Graham Reid | | 2 min read
As with many of my acquaintance, when I heard of Amy Winehouse's death it was with mixed emotions: a gloomy sense of the inevitability of it, sadness and then anger. That weird anger we reserve for those who have committed suicide or gone out in the manner of so many talented people, before their time and by their own actions.
Winehouse was too talented to go from us so soon.
Billie Holiday, whom many mentioned in the same breath, at least gave us 20 years of her talent and, even if there were diminishing returns, right to the end she could pull out magic.
Winehouse gave us just two albums. Oh, and as many will be quick to tell us, her soul.
She was obviously more fragile than people realised, but also more stupid. She chose songs better than she chose men, or drugs.
This biography - and that definitive article is not to be believed -- looks like a pot-boiler rushed out . . . but in fact British journalist (less charitable types say "hack") Chas Newkey-Burden only had to add the intro and final chapter to his already published book.
But while it gives us the outline of Winehouse's life, it is sketchy on detail and N-B is something of a contradictory apologist too. In that final chapter he tells us Winehouse "seemed to be turning a corner and those close to her thought she might be ready to properly return to the frontline of the music industry".

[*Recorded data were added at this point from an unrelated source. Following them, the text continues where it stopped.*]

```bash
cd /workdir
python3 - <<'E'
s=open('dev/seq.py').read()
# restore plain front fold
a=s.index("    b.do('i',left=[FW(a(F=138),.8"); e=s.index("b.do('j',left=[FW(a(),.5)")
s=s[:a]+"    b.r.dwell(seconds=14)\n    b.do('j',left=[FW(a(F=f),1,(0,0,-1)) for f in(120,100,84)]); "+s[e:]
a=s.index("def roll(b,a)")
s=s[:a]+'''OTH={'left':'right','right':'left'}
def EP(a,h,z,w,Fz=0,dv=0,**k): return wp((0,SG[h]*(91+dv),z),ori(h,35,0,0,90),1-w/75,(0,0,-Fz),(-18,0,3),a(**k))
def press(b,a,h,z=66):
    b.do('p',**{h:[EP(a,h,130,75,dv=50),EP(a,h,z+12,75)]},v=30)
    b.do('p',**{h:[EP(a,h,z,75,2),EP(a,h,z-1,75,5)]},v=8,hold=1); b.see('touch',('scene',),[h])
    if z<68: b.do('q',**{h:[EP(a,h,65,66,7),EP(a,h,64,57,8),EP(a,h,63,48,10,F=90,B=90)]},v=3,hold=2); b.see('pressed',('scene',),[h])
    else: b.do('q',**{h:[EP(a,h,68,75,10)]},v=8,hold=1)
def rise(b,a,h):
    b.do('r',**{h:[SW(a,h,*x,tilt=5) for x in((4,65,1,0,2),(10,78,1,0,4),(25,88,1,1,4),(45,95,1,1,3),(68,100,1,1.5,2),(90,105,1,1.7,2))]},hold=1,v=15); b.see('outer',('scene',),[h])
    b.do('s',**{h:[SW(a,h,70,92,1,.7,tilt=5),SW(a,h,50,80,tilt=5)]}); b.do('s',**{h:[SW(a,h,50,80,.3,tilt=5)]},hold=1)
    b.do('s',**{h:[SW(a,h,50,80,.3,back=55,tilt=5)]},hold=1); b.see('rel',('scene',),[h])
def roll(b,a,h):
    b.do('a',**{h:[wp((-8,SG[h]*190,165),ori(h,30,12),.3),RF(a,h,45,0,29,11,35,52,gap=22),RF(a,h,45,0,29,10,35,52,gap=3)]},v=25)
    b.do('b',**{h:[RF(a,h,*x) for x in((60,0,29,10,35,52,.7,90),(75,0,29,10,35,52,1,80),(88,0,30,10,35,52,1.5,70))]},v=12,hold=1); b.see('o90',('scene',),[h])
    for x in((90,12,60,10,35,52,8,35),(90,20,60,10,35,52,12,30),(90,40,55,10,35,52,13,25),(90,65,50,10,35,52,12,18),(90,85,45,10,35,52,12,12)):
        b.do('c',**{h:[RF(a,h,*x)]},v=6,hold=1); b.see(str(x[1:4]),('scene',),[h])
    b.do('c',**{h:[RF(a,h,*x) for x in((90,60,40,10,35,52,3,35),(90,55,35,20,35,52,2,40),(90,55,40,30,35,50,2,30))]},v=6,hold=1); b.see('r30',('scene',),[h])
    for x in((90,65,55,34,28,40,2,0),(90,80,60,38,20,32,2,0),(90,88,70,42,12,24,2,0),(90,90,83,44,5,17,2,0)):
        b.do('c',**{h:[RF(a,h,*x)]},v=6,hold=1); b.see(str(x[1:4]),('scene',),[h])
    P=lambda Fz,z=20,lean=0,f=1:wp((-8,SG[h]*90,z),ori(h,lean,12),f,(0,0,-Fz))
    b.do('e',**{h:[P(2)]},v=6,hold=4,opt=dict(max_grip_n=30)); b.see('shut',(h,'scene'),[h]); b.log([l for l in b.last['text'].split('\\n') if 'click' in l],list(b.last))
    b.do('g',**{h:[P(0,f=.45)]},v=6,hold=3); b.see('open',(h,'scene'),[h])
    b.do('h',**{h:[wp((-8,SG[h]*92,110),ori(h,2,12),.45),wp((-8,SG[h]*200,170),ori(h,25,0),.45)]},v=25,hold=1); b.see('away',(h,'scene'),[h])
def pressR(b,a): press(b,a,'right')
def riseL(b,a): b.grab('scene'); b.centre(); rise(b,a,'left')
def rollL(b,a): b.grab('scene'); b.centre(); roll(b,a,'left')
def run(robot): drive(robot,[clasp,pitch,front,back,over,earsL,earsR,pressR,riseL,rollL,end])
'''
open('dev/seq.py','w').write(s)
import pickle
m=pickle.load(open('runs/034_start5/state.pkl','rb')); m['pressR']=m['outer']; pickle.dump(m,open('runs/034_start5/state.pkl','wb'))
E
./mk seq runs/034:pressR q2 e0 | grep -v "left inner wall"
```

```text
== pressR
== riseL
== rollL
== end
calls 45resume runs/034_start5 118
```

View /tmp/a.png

Aside from then spending subsequent pages with considerable evidence to the contrary, those word "those close to her" give some hint as to the tone of his book. It is cobbled together from press clippings (there are pages and pages of what reviewers said about Winehouse's two albums), interviews conducted by others (I find no evidence he interviewed his subject) and observations from those nameless people who purport to be "close" to a star.
The alcoholism which became such a part of her life just seems to appear when it is fully blown: "The period between Frank and Back to Black is shrouded in mystery. Amy said, 'I started drinking and I fell in love'."
Shrouded in mystery? Hmmm.
Fortunately we do get Winehouse's recipe for a drink of her own design, Rickstacy: Three parts vodka, one part Southern Comfort, on part banana liquer, one part Baileys.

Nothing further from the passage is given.